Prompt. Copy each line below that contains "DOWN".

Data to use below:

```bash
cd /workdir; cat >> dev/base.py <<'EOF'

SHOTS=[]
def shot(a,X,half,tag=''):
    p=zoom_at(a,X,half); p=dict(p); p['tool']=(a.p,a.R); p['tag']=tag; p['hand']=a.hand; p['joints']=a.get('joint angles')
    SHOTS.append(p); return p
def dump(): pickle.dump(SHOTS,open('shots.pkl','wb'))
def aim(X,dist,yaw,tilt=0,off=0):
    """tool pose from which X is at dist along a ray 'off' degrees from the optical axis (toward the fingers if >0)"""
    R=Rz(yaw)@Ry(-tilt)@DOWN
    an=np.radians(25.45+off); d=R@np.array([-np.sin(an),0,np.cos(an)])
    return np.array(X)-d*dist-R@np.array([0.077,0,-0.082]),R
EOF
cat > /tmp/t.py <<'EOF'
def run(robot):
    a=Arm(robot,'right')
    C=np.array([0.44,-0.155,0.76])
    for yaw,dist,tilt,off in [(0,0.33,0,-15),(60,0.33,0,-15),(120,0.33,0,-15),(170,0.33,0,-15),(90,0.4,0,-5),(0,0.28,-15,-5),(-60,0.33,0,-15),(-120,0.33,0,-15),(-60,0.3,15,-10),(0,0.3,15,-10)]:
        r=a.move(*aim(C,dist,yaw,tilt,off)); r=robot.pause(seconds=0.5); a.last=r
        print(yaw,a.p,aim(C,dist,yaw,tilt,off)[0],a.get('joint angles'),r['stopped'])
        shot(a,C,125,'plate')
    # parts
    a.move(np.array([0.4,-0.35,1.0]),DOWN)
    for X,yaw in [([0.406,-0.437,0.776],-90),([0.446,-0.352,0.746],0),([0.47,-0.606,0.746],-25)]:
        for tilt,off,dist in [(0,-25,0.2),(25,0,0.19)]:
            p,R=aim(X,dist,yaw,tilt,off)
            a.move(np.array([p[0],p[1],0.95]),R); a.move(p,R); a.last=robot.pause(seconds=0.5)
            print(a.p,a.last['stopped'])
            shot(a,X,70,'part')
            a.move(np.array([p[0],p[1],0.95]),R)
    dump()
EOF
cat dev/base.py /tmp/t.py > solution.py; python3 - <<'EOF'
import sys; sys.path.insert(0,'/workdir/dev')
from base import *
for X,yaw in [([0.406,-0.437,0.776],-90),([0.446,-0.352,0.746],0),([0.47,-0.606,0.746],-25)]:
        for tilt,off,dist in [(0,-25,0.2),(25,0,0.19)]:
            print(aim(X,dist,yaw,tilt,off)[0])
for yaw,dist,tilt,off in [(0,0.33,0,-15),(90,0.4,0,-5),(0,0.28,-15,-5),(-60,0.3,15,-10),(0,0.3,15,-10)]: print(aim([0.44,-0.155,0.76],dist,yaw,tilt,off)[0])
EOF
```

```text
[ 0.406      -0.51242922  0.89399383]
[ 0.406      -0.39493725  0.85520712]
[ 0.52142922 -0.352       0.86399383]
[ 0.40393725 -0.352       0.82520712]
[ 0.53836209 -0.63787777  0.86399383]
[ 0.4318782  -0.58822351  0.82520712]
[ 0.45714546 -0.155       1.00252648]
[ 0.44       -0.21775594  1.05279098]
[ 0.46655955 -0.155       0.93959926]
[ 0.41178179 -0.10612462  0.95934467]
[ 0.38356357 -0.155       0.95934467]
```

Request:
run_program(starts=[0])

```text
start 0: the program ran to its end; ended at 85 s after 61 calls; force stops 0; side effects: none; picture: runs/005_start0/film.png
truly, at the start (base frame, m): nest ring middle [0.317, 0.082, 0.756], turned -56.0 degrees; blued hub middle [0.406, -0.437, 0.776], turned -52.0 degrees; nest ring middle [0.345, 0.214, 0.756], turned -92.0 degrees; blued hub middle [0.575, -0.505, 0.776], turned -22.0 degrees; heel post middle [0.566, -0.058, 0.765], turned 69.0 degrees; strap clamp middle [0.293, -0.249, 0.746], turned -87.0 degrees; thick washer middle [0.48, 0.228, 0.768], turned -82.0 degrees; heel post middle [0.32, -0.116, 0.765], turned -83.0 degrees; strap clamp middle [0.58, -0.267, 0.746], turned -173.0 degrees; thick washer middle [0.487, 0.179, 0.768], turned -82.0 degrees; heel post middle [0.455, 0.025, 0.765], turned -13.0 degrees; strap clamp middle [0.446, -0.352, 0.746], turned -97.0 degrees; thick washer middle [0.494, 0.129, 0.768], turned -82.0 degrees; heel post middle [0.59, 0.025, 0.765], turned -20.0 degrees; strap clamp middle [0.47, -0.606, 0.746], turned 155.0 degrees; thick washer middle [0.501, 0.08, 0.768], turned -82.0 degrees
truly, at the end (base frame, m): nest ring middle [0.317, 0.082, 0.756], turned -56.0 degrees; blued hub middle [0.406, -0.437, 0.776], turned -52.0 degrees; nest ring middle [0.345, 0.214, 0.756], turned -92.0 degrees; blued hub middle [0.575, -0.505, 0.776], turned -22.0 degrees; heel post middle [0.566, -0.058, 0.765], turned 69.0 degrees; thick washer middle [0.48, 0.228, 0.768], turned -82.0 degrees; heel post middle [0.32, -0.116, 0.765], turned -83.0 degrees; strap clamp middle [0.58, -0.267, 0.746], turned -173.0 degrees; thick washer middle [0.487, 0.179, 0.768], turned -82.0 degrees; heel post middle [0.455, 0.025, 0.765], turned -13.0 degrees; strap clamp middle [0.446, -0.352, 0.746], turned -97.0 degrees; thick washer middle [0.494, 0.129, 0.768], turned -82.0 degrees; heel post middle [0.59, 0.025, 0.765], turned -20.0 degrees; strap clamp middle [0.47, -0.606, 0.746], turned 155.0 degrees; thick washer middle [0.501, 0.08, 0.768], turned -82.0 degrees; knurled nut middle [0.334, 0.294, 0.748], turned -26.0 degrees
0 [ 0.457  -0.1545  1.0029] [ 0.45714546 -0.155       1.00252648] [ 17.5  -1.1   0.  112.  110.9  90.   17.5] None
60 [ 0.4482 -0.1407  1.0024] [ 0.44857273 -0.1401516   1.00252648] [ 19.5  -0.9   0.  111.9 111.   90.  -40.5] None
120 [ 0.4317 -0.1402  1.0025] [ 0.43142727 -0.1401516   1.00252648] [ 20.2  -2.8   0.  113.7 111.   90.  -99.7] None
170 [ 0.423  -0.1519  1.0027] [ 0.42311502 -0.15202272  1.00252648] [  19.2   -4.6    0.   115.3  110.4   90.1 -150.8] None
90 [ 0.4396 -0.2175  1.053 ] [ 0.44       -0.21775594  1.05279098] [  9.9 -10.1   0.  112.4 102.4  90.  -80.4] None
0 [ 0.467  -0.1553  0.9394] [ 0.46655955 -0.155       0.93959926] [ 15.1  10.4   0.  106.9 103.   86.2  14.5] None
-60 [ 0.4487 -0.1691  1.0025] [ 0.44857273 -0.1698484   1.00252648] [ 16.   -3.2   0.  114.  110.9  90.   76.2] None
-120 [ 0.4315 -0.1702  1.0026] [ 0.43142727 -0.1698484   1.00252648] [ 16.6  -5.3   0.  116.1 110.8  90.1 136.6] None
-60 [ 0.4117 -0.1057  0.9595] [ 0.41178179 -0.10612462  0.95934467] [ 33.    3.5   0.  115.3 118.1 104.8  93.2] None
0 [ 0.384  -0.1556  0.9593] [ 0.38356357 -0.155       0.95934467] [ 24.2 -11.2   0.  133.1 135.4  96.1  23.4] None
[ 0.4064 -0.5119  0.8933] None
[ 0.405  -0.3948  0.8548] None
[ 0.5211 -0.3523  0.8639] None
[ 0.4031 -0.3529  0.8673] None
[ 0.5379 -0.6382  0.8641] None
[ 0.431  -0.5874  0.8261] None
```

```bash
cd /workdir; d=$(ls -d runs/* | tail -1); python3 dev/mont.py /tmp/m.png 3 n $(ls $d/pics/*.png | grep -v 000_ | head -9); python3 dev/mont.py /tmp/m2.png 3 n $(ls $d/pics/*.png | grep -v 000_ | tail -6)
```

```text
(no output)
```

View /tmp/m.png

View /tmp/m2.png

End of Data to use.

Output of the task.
    R=Rz(yaw)@Ry(-tilt)@DOWN
    a.move(np.array([0.4,-0.35,1.0]),DOWN)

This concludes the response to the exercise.